Table 1 SPIRIT schedule of enrolment and assessments
Full size table

Primary outcome measures

The pain level of each patient will be assessed using the ESAS form at the last visit as primary outcome.

Secondary outcome measures

Pain level assessment

The ESAS at 0th, 6th weeks visits will be taken as secondary outcome measures and will be evaluated all the symptoms.

Assessment for quality of life

The QoL will be collected at 0th, 6th, and 12nd weeks. At each dimension, it has the coefficients of the level of severity utilized for calculating the utility score in accordance with the program of Health Intervention and Technology Assessment Program (HITAP).

Follow up for adverse events

Adverse reactions will be examined using the IRB-approved case report form for adverse drug reaction. The severity of the effects will be evaluated using 5-grade system, and the relationship to the study drugs by 4 statuses.

Biochemical assay

Lipid profile and liver function tests will be measured using the biochemistry analyzer and the quantitative analysis will be conducted as a baseline characteristics.

Quantitative analysis of cytokines and bacterial metabolites

We will assess alterations in various cytokines, bacterial metabolites, and the microbiome. Quantitative measurement of IL-10 and TGF-β as anti-inflammatory cytokines, and IL-17 and IFN-γ as inflammatory cytokines will be conducted with Flow Cytometry analyzer using human essential immune response panel (13-plex). Bacterial markers such as LBP, sCD14, and equol will be detected using ELISA techniques. Bacterial metabolite concentrations, including short-chain fatty acids, bile acids, and cadaverine, will be determined via HPLC. Then, the expression levels of these parameters before and after treatment will be compared to evaluate the efficacy of the treatment.

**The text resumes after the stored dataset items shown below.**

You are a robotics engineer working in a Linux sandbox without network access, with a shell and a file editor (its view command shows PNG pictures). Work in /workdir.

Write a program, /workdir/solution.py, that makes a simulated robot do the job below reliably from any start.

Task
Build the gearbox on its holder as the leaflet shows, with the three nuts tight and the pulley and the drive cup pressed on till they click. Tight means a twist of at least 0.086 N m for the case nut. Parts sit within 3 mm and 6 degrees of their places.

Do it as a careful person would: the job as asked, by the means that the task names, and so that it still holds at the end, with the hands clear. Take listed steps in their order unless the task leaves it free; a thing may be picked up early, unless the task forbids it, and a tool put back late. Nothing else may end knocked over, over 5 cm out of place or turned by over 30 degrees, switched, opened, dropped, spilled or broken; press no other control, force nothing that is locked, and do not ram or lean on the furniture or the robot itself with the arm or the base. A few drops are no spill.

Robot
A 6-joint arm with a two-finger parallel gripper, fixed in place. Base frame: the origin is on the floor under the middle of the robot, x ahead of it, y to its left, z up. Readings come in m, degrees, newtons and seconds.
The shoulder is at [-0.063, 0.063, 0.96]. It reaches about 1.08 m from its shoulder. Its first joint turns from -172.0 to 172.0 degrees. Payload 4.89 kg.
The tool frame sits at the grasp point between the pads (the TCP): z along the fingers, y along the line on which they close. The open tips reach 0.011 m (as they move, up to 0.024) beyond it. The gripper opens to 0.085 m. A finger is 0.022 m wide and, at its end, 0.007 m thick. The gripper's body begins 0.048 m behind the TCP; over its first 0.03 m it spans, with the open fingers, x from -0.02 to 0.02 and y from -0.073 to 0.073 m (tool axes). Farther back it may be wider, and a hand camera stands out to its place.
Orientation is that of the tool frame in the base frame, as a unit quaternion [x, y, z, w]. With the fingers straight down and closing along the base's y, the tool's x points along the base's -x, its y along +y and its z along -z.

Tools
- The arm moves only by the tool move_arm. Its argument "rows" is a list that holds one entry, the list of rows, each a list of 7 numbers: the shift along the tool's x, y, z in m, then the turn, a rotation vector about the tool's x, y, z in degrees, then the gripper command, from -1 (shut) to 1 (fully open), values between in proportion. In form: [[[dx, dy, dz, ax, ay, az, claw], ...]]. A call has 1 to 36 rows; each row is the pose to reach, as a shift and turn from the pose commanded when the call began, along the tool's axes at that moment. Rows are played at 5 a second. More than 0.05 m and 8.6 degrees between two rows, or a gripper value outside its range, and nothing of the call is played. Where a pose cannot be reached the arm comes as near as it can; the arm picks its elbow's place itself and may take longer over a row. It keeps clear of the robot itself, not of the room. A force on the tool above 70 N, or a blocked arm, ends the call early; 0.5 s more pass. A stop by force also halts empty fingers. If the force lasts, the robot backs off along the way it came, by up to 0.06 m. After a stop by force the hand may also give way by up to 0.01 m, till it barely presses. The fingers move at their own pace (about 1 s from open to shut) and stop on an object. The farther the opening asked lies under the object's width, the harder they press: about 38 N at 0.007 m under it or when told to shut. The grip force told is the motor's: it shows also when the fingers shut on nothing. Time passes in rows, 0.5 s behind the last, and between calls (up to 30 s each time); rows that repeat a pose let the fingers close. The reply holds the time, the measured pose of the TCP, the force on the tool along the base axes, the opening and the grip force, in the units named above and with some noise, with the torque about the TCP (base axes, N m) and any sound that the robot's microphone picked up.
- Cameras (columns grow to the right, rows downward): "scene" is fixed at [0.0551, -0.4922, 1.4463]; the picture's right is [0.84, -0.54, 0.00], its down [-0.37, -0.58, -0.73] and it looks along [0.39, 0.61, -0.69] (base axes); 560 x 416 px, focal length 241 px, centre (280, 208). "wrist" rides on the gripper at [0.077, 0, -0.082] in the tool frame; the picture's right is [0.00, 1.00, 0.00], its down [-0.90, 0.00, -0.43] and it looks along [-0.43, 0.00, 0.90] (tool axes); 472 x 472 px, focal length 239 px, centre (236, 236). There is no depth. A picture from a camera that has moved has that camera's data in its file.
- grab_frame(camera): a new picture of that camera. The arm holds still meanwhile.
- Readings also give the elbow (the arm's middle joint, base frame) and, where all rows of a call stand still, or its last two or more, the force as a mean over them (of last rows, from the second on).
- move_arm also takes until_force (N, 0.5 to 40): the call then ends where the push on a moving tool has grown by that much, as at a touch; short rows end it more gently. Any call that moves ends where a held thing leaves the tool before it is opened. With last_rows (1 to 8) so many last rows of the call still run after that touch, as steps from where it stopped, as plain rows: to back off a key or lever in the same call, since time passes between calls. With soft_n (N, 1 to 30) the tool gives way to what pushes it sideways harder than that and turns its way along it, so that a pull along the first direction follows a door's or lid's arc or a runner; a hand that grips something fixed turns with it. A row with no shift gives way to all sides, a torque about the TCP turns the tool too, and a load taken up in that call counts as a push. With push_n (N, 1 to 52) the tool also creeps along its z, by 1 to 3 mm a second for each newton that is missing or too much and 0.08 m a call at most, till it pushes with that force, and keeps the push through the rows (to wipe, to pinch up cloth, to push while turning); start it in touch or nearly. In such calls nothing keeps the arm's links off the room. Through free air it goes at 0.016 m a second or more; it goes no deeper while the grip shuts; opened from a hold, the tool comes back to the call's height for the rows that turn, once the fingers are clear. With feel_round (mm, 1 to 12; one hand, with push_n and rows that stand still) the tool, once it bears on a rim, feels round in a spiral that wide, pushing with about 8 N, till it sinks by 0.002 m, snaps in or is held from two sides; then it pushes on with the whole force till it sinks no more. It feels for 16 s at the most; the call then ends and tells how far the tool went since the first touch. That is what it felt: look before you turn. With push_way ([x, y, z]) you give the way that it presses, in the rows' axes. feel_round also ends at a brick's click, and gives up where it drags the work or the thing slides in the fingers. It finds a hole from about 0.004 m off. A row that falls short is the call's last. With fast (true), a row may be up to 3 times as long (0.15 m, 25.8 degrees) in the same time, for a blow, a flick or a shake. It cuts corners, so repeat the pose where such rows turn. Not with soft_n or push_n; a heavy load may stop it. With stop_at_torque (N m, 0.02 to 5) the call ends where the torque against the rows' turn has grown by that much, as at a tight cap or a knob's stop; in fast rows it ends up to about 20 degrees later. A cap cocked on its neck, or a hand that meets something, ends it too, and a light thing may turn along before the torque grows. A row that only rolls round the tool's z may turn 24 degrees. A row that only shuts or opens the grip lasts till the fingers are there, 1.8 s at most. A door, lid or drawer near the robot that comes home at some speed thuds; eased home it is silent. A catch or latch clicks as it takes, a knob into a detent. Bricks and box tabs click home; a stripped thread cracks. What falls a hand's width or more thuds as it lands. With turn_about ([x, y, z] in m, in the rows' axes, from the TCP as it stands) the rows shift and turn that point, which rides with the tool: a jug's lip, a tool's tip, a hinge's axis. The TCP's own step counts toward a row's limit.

Microbial abundance and diversity

For the gut, skin, and oral microbiomes, we will compare microbial abundance at the baseline and end of the trial across different treatment arms to investigate how cannabis oil treatment affects pain assessment. The alpha and beta diversity of the microbiota will be analyzed.

Determination of pharmacokinetic and pharmacogenetic parameters

The kinetic concentrations of THC and CBD will be quantitatively measured in two visits to determine the pharmacokinetic and the candidate genes for pharmacogenetic parameters.

Safety

It has been confirmed the effectiveness of the cannabis products in the preliminary analysis and monitored the side effect at the trials.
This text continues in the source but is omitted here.